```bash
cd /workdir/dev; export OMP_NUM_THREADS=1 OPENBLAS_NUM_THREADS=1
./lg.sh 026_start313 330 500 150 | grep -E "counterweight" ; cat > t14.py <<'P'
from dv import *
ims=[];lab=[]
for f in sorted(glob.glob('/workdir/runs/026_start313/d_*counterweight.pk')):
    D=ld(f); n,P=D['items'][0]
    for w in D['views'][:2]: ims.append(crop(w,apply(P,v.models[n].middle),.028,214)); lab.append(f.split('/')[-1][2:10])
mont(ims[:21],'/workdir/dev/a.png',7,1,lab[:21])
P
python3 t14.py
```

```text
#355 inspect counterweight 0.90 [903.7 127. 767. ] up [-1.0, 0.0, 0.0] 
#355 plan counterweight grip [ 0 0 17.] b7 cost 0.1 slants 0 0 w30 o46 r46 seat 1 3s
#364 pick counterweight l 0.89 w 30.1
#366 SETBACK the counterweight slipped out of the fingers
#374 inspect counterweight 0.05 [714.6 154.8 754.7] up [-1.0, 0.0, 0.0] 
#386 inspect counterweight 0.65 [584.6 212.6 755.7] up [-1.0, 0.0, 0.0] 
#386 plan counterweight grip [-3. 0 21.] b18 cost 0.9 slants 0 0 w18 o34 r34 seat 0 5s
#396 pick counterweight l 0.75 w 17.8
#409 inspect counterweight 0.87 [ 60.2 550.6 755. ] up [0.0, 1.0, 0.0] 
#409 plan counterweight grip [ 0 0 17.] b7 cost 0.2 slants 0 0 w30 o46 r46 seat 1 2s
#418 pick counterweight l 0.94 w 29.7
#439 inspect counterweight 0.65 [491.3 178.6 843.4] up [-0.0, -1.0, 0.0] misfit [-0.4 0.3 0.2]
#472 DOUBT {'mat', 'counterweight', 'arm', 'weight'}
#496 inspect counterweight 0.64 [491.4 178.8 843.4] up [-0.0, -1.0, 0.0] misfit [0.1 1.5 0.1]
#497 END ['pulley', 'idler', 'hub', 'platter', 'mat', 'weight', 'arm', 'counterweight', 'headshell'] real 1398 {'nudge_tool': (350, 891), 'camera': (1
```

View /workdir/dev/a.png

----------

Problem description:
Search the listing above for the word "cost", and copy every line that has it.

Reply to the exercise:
#355 plan counterweight grip [ 0 0 17.] b7 cost 0.1 slants 0 0 w30 o46 r46 seat 1 3s
#386 plan counterweight grip [-3. 0 21.] b18 cost 0.9 slants 0 0 w18 o34 r34 seat 0 5s
#409 plan counterweight grip [ 0 0 17.] b7 cost 0.2 slants 0 0 w30 o46 r46 seat 1 2s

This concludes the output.